Stop Me If You've Heard This One Before - There Was This Ticking Bomb...

Quite contrary to the claims of the ticking bomb acolytes, torture is not something that governments are somehow "denying themselves" in the fight against terrorism or other criminals. Instead, as Amnesty confirms, torture is actually "flourishing" in the modern world. The last thing we need is people coming up with exotic ways to justify it.

Can you hear that sound? Listen. Tick, tick, tick, tick, tick ... You know what that is, don't you? It's an explosive device with a timer and it's counting down to its detonation. When it explodes - in less than an hour's time - it's likely to kill hundreds of people.

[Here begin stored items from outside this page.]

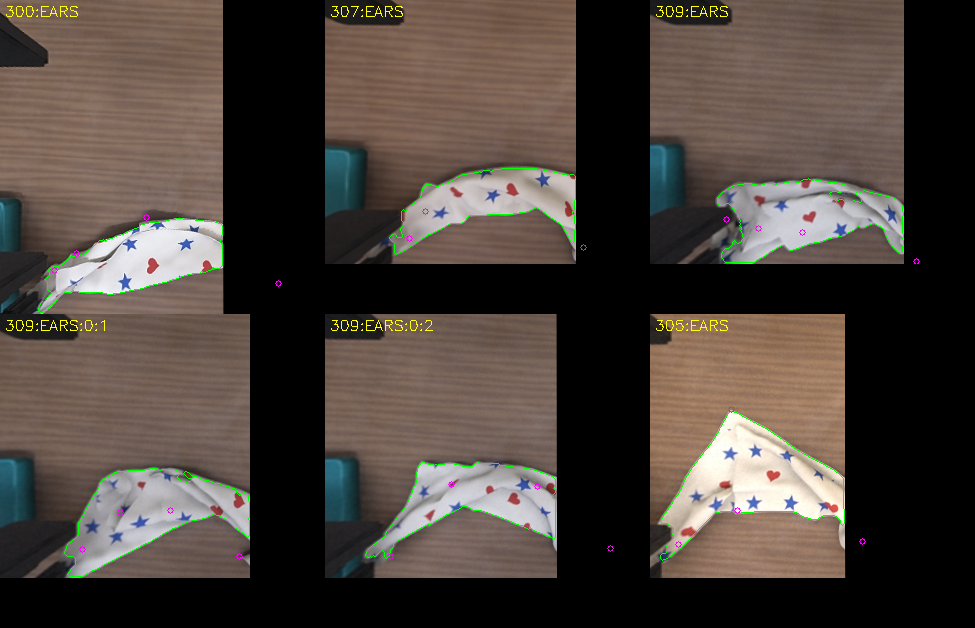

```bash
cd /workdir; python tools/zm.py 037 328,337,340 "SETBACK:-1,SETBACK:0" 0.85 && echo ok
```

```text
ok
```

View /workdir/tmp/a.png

No, make that thousands, because I've just remembered that's it's a "dirty bomb", made with plutonium stolen from a top-secret military facility. And the bomb is somewhere right in the middle of the busiest part of ... er, yes that's it, right in the middle of Manhattan in New York and there's not enough time to evacuate the entire area. Thousands of innocent people - men, women and children - are going to die and the terrorist that the police have managed to capture is refusing to tell them where the bomb is.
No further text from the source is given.